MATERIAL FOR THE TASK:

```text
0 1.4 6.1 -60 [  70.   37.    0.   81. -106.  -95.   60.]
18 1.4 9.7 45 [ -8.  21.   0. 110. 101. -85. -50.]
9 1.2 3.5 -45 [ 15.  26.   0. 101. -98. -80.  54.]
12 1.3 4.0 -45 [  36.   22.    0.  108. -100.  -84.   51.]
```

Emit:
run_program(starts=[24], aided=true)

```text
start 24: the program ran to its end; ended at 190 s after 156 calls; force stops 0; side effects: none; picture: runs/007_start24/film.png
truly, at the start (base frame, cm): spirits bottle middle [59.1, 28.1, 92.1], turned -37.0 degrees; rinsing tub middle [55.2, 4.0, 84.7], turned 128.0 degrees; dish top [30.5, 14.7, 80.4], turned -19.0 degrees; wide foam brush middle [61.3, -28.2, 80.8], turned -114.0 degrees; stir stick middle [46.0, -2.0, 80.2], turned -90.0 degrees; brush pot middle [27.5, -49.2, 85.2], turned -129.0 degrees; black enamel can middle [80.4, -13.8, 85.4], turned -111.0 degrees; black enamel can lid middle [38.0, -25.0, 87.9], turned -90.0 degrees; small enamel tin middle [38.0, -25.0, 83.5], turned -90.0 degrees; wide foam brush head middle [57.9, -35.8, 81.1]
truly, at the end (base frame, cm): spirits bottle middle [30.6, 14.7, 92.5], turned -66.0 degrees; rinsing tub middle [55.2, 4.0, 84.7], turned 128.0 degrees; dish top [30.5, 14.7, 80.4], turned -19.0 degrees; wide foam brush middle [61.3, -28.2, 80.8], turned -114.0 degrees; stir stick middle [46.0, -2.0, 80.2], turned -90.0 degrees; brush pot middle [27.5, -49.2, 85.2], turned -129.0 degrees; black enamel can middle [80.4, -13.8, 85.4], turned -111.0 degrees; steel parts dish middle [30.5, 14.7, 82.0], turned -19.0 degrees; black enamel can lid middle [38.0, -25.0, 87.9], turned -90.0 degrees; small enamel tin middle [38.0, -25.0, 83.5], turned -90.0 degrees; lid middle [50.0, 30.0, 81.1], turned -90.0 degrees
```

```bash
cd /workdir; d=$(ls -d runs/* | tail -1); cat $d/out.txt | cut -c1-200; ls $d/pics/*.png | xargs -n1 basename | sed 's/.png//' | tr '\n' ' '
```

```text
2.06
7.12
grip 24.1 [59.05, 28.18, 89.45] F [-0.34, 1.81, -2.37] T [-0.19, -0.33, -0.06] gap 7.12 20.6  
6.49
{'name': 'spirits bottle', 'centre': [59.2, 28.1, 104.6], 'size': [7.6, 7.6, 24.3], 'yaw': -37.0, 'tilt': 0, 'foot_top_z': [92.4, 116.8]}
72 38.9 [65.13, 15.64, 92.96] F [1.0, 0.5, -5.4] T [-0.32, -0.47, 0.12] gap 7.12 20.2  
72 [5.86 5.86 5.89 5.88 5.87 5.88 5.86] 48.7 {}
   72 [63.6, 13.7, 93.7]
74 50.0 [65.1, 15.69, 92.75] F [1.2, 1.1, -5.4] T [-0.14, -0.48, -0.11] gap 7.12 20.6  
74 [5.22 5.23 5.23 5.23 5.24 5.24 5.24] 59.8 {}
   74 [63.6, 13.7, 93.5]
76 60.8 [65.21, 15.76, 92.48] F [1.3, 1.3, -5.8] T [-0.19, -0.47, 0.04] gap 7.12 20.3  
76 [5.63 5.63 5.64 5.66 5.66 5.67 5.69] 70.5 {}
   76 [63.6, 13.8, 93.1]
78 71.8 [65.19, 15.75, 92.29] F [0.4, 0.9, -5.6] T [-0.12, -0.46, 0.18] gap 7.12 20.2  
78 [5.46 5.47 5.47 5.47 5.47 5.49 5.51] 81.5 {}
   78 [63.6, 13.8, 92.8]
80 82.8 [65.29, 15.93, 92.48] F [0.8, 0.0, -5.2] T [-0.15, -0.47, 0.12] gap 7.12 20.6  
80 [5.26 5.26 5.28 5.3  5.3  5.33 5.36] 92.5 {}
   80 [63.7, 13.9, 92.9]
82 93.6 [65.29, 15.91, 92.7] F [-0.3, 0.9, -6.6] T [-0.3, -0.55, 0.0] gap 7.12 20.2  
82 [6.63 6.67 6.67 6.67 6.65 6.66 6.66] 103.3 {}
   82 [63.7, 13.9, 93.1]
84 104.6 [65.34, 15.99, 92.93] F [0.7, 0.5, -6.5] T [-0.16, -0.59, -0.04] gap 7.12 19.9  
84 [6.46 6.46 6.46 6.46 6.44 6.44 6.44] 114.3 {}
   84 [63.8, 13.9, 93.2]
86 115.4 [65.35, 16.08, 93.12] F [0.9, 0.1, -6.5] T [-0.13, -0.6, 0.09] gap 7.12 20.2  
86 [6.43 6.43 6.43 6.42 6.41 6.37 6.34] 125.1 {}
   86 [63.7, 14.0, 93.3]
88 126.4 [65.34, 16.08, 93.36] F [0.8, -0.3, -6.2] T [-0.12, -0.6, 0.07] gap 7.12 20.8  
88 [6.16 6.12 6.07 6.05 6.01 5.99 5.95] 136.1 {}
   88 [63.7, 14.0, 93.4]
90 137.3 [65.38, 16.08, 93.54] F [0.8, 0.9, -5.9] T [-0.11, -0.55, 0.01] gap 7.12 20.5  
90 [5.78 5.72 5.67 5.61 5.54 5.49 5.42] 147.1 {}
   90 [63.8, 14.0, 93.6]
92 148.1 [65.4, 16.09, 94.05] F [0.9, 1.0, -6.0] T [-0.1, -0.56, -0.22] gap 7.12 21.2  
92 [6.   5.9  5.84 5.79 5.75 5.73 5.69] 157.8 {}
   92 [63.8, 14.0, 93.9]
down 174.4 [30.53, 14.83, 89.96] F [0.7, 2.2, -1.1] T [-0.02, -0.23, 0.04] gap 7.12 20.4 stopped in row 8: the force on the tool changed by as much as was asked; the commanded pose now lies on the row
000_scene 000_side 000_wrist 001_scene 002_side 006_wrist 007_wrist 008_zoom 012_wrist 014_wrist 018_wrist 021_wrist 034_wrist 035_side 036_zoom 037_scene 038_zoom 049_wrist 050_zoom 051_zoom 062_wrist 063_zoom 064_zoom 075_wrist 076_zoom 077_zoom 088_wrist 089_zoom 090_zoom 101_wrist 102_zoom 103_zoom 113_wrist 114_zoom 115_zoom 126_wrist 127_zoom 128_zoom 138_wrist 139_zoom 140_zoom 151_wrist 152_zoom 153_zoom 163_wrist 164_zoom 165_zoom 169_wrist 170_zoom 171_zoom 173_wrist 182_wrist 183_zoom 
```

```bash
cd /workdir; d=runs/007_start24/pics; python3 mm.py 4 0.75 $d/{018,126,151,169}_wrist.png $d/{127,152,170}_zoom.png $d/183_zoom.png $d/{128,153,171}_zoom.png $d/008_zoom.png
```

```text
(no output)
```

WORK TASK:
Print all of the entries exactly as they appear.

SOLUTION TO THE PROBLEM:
```text
0 1.4 6.1 -60 [  70.   37.    0.   81. -106.  -95.   60.]
18 1.4 9.7 45 [ -8.  21.   0. 110. 101. -85. -50.]
9 1.2 3.5 -45 [ 15.  26.   0. 101. -98. -80.  54.]
12 1.3 4.0 -45 [  36.   22.    0.  108. -100.  -84.   51.]
```

Emit:
run_program(starts=[24], aided=true)

```text
start 24: the program ran to its end; ended at 190 s after 156 calls; force stops 0; side effects: none; picture: runs/007_start24/film.png
truly, at the start (base frame, cm): spirits bottle middle [59.1, 28.1, 92.1], turned -37.0 degrees; rinsing tub middle [55.2, 4.0, 84.7], turned 128.0 degrees; dish top [30.5, 14.7, 80.4], turned -19.0 degrees; wide foam brush middle [61.3, -28.2, 80.8], turned -114.0 degrees; stir stick middle [46.0, -2.0, 80.2], turned -90.0 degrees; brush pot middle [27.5, -49.2, 85.2], turned -129.0 degrees; black enamel can middle [80.4, -13.8, 85.4], turned -111.0 degrees; black enamel can lid middle [38.0, -25.0, 87.9], turned -90.0 degrees; small enamel tin middle [38.0, -25.0, 83.5], turned -90.0 degrees; wide foam brush head middle [57.9, -35.8, 81.1]
truly, at the end (base frame, cm): spirits bottle middle [30.6, 14.7, 92.5], turned -66.0 degrees; rinsing tub middle [55.2, 4.0, 84.7], turned 128.0 degrees; dish top [30.5, 14.7, 80.4], turned -19.0 degrees; wide foam brush middle [61.3, -28.2, 80.8], turned -114.0 degrees; stir stick middle [46.0, -2.0, 80.2], turned -90.0 degrees; brush pot middle [27.5, -49.2, 85.2], turned -129.0 degrees; black enamel can middle [80.4, -13.8, 85.4], turned -111.0 degrees; steel parts dish middle [30.5, 14.7, 82.0], turned -19.0 degrees; black enamel can lid middle [38.0, -25.0, 87.9], turned -90.0 degrees; small enamel tin middle [38.0, -25.0, 83.5], turned -90.0 degrees; lid middle [50.0, 30.0, 81.1], turned -90.0 degrees
```

```bash
cd /workdir; d=$(ls -d runs/* | tail -1); cat $d/out.txt | cut -c1-200; ls $d/pics/*.png | xargs -n1 basename | sed 's/.png//' | tr '\n' ' '
```

```text
2.06
7.12
grip 24.1 [59.05, 28.18, 89.45] F [-0.34, 1.81, -2.37] T [-0.19, -0.33, -0.06] gap 7.12 20.6  
6.49
{'name': 'spirits bottle', 'centre': [59.2, 28.1, 104.6], 'size': [7.6, 7.6, 24.3], 'yaw': -37.0, 'tilt': 0, 'foot_top_z': [92.4, 116.8]}
72 38.9 [65.13, 15.64, 92.96] F [1.0, 0.5, -5.4] T [-0.32, -0.47, 0.12] gap 7.12 20.2  
72 [5.86 5.86 5.89 5.88 5.87 5.88 5.86] 48.7 {}
   72 [63.6, 13.7, 93.7]
74 50.0 [65.1, 15.69, 92.75] F [1.2, 1.1, -5.4] T [-0.14, -0.48, -0.11] gap 7.12 20.6  
74 [5.22 5.23 5.23 5.23 5.24 5.24 5.24] 59.8 {}
   74 [63.6, 13.7, 93.5]
76 60.8 [65.21, 15.76, 92.48] F [1.3, 1.3, -5.8] T [-0.19, -0.47, 0.04] gap 7.12 20.3  
76 [5.63 5.63 5.64 5.66 5.66 5.67 5.69] 70.5 {}
   76 [63.6, 13.8, 93.1]
78 71.8 [65.19, 15.75, 92.29] F [0.4, 0.9, -5.6] T [-0.12, -0.46, 0.18] gap 7.12 20.2  
78 [5.46 5.47 5.47 5.47 5.47 5.49 5.51] 81.5 {}
   78 [63.6, 13.8, 92.8]
80 82.8 [65.29, 15.93, 92.48] F [0.8, 0.0, -5.2] T [-0.15, -0.47, 0.12] gap 7.12 20.6  
80 [5.26 5.26 5.28 5.3  5.3  5.33 5.36] 92.5 {}
   80 [63.7, 13.9, 92.9]
82 93.6 [65.29, 15.91, 92.7] F [-0.3, 0.9, -6.6] T [-0.3, -0.55, 0.0] gap 7.12 20.2  
82 [6.63 6.67 6.67 6.67 6.65 6.66 6.66] 103.3 {}
   82 [63.7, 13.9, 93.1]
84 104.6 [65.34, 15.99, 92.93] F [0.7, 0.5, -6.5] T [-0.16, -0.59, -0.04] gap 7.12 19.9  
84 [6.46 6.46 6.46 6.46 6.44 6.44 6.44] 114.3 {}
   84 [63.8, 13.9, 93.2]
86 115.4 [65.35, 16.08, 93.12] F [0.9, 0.1, -6.5] T [-0.13, -0.6, 0.09] gap 7.12 20.2  
86 [6.43 6.43 6.43 6.42 6.41 6.37 6.34] 125.1 {}
   86 [63.7, 14.0, 93.3]
88 126.4 [65.34, 16.08, 93.36] F [0.8, -0.3, -6.2] T [-0.12, -0.6, 0.07] gap 7.12 20.8  
88 [6.16 6.12 6.07 6.05 6.01 5.99 5.95] 136.1 {}
   88 [63.7, 14.0, 93.4]
90 137.3 [65.38, 16.08, 93.54] F [0.8, 0.9, -5.9] T [-0.11, -0.55, 0.01] gap 7.12 20.5  
90 [5.78 5.72 5.67 5.61 5.54 5.49 5.42] 147.1 {}
   90 [63.8, 14.0, 93.6]
92 148.1 [65.4, 16.09, 94.05] F [0.9, 1.0, -6.0] T [-0.1, -0.56, -0.22] gap 7.12 21.2  
92 [6.   5.9  5.84 5.79 5.75 5.73 5.69] 157.8 {}
   92 [63.8, 14.0, 93.9]
down 174.4 [30.53, 14.83, 89.96] F [0.7, 2.2, -1.1] T [-0.02, -0.23, 0.04] gap 7.12 20.4 stopped in row 8: the force on the tool changed by as much as was asked; the commanded pose now lies on the row
000_scene 000_side 000_wrist 001_scene 002_side 006_wrist 007_wrist 008_zoom 012_wrist 014_wrist 018_wrist 021_wrist 034_wrist 035_side 036_zoom 037_scene 038_zoom 049_wrist 050_zoom 051_zoom 062_wrist 063_zoom 064_zoom 075_wrist 076_zoom 077_zoom 088_wrist 089_zoom 090_zoom 101_wrist 102_zoom 103_zoom 113_wrist 114_zoom 115_zoom 126_wrist 127_zoom 128_zoom 138_wrist 139_zoom 140_zoom 151_wrist 152_zoom 153_zoom 163_wrist 164_zoom 165_zoom 169_wrist 170_zoom 171_zoom 173_wrist 182_wrist 183_zoom 
```

```bash
cd /workdir; d=runs/007_start24/pics; python3 mm.py 4 0.75 $d/{018,126,151,169}_wrist.png $d/{127,152,170}_zoom.png $d/183_zoom.png $d/{128,153,171}_zoom.png $d/008_zoom.png
```

```text
(no output)
```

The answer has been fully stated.